There is a large and consolidating network of household and smallholder farmer networks and associations and civil society support organisations with capacity for technical support on agronomy and livestock, training and facilitation of farmer-to-farmer learning, participatory landscape and watershed management, and organisational capacity building, including farmer associations, cooperatives, and small, medium and micro enterprises (SMMEs). These networks represent thousands of individuals, are active across the country and stand ready and willing to work with DALRRD and other government departments and agencies to contribute to realising the many objectives we have in common. 

These networks are working on an explicitly agroecological foundation. The term “agroecology” has gained much traction globally, especially in the past 10-15 years. In essence, practitioners and organisations in South Africa have identified three core elements for agroecology, namely: 

  • Ecological sustainability 
  • Social justice and redress 
  • Economic fairness and participation. 

Practitioners and organisations may have diverse approaches within these, but there is widespread agreement on the basic elements. 

In turn, these core elements which have emerged from homestead and smallholder farmers and support organisations in South Africa align well with established global principles, mostly notably the 2 

UN Food and Agriculture Organisation (FAO)’s 10 elements of agroecology, and more recently the FAO Committee on World Food Security (CFS)’s 13 principles of agroecology. These latter principles incorporate the FAO 10 elements and strengthen the social and economic justice aspects of the definition of agroecology. 

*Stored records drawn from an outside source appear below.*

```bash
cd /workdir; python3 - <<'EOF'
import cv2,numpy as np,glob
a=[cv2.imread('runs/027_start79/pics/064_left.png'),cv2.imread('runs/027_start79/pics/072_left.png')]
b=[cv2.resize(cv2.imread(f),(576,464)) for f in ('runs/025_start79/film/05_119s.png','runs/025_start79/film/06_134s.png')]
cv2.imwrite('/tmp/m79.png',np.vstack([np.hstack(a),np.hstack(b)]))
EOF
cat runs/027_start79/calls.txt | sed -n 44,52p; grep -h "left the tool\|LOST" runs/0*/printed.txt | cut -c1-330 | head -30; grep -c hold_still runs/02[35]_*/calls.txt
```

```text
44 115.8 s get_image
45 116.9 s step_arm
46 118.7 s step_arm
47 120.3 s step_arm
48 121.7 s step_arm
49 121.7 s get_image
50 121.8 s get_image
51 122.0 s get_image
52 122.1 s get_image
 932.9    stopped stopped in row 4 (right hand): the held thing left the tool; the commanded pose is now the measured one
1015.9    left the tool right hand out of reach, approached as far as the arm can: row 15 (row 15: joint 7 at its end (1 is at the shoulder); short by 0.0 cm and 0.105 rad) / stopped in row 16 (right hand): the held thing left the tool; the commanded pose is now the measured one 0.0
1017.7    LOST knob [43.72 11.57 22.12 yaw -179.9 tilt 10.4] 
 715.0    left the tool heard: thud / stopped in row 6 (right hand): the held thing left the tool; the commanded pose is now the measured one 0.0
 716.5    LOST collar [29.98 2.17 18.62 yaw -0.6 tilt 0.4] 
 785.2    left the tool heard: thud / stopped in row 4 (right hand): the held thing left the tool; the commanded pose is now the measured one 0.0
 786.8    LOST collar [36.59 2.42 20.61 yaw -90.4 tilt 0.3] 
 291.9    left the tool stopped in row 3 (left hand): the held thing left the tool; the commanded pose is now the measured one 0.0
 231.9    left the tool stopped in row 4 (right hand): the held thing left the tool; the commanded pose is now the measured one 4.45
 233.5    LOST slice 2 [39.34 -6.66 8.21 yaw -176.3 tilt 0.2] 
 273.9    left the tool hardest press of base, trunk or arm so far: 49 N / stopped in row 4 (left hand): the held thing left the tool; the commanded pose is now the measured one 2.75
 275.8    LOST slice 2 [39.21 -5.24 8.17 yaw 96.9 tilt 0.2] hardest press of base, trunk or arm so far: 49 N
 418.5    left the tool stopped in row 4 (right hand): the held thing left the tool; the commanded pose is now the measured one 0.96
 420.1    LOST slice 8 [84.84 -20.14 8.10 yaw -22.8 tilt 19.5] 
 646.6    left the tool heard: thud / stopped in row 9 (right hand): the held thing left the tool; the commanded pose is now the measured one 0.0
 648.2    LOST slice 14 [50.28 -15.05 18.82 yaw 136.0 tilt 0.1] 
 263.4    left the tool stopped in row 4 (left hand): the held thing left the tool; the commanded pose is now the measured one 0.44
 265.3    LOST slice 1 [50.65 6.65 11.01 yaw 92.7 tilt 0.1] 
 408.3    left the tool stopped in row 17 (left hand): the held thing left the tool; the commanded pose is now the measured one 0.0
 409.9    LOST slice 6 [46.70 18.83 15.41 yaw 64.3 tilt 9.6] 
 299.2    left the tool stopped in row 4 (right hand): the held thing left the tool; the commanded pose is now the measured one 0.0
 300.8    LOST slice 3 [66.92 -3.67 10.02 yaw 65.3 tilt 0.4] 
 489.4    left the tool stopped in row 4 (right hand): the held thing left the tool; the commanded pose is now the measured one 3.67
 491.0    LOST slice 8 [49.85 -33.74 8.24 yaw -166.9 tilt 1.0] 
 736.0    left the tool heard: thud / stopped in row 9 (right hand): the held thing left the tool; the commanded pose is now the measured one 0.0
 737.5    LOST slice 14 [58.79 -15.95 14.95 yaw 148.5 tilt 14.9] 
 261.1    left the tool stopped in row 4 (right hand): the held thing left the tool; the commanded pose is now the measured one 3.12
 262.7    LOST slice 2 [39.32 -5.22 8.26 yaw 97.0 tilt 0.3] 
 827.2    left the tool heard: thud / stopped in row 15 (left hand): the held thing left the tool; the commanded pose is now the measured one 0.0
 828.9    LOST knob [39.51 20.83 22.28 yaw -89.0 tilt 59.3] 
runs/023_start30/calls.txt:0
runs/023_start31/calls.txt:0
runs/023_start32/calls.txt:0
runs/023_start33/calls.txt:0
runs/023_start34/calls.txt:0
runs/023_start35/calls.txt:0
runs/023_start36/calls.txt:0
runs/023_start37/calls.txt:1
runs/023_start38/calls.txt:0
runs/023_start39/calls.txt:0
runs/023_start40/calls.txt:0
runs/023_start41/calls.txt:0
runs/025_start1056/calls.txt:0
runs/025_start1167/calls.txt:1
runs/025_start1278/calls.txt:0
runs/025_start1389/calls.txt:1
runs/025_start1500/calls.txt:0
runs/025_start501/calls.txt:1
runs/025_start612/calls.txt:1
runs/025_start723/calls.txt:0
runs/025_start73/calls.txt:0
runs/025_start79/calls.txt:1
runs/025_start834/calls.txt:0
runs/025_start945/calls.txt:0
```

The alignment between the core elements emerging from the ground in South Africa and the CFS/FAO principles are as follows:

 Core element  CFS 13 principles 
Environmental sustainability  Recycling, input reduction, soil health, animal health, biodiversity, land and natural resource governance, synergy 
Social justice and redress  Co-creation of knowledge, social values and diets, participation 
Economic fairness and participation  Economic diversification, fairness, connectivity 

These principles also align very strongly with the South African government’s stated agenda. South Africa has signed international agreements that require action across a range of related topics, integrating agricultural production and development with ecological conservation and sustainable use. These include the UN Sustainable Development Goals (SDGs), the UN Convention to Combat Desertification (UNCDD) on sustainable land management practices, the UN Framework Convention on Climate Change (UNFCCC), the UN Convention on Biodiversity (CBD) and the UN Declaration on the Rights of Peasants and Other People Working in Rural Areas (UNDROP) amongst others. The South African government was a firm champion of UNDROP in the United Nations, a position strongly supported by the agroecology networks in the country. We would like to work with government to carry these into national programmes. 

As household and smallholder farmers and organisations working on agroecology, we strongly believe that agroecology is an integrated and appropriate response to the multiple challenges facing both smallholder production in the era of climate change and global disruptions, and those facing the country as a whole in ongoing efforts to secure an effective transformation of the country towards democracy, social justice and redress of past injustices, and an inclusive economy. Agroecology is a potentially effective response to meeting multiple government objectives as stated in numerous policies and plans, ranging from the (draft) National Comprehensive Producer Support Policy, the conservation agriculture (CA) and climate smart agriculture (CSA) frameworks as they have been drafted, food and nutrition security, natural resource management, biodiversity conservation and sustainable use, land redistribution, water access and use, localisation, cooperative and small enterprise development, spatial planning, local economic development, women and youth, and participation amongst others. In their recent assessment of food systems in South Africa, the Department of Science and Innovation (DSI)/National Research Foundation (NRF) Centre of Excellence in Food Security has called for support for transitions to agroecological food systems4. 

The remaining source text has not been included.